Als Symbolfigur für alles, was schiefgelaufen ist, gilt Regierungssprecher Martin Neumeyer. Kein Minister, kein Parteifreund hat über Stoiber so viel Macht wie Neumeyer. Er gilt als Stoibers Schattenmann und als Symbol für die Schwächen des Systems Stoiber: den egomanischen Regierungsstil, die abrupten Sinneswandlungen, das ewige Hin und Her, all das wird Neumeyer angelastet.

In der CSU wird Neumeyers Zukunft in Frage gestellt, gleichzeitig heißt es, die Verantwortung für politische Vorgänge könne nicht bei ihm allein abgeladen werden. Auch Generalsekretär Markus Söder muss um seinen Posten bangen. Der "Bams" sagte die CSU-Bundestagsabgeordnete Renate Blank: "Selbstverständlich steht auch Generalsekretär Markus Söder in der Verantwortung für das Wahlergebnis und für den Wahlkampf der Landesleitung."
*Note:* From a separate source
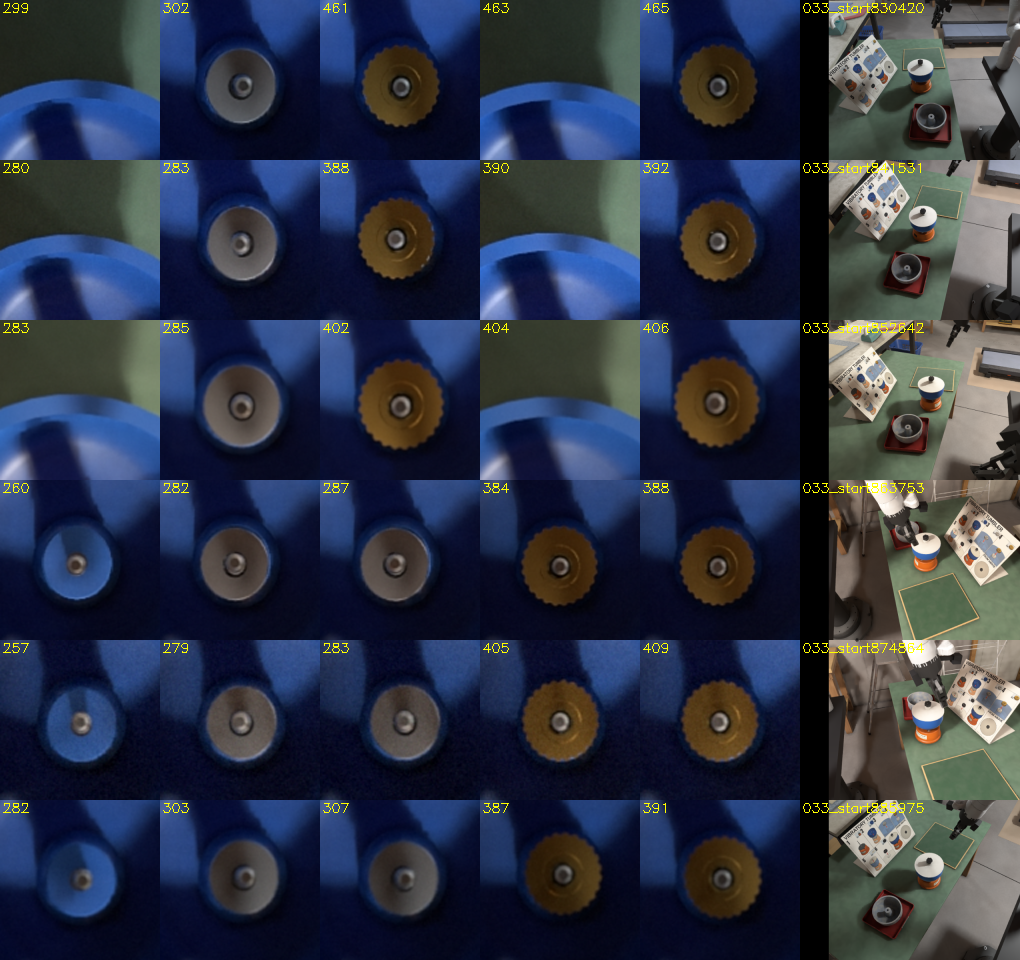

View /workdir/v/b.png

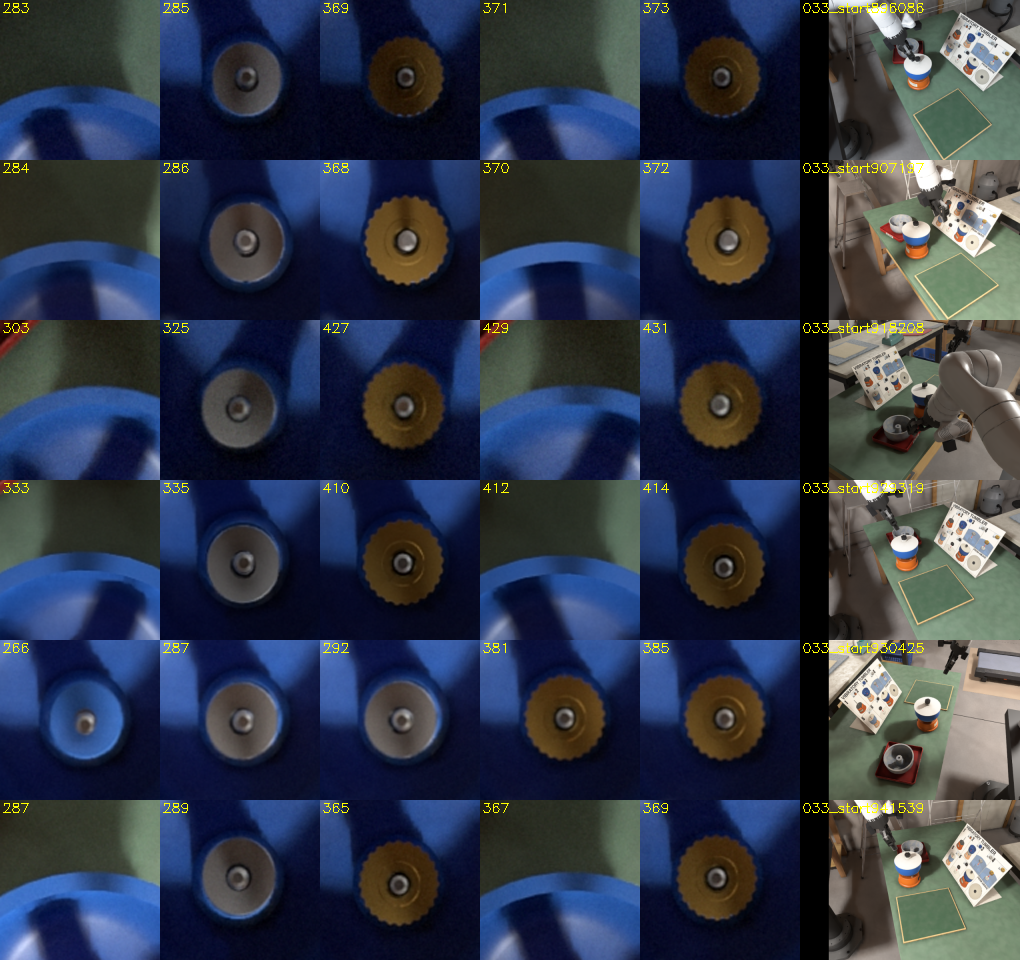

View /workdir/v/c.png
Der Vorsitzende der Jungen Union in Bayern, Manfred Weber, betonte im Gespräch mit der Nachrichtenagentur ddp, er bestehe "sehr deutlich" auf eine inhaltliche und personelle Erneuerung der Partei und der Staatsregierung. Ob und wie schnell dies geschehe, werde zur "Messlatte für Stoiber". Der Ministerpräsident habe nach den Querelen um seinen Verzicht auf ein Ministeramt in Berlin einen "Vertrauensvorschuss" erhalten. Die Erneuerung müsse sofort, bereits auf dem kleinen CSU-Parteitag am morgigen Montag in München, beginnen. Er erhoffe sich bei dem Treffen eine konstruktive Diskussion über die inhaltliche Zukunft der Partei. "Sie darf nicht mehr länger nur der Transmissionsriemen der Staatskanzlei sein, sondern muss wieder zur Ideenwerkstatt werden", sagte Weber. Er versicherte, er erhalte für sein Drängen sehr viele positive Rückmeldungen aus der Partei.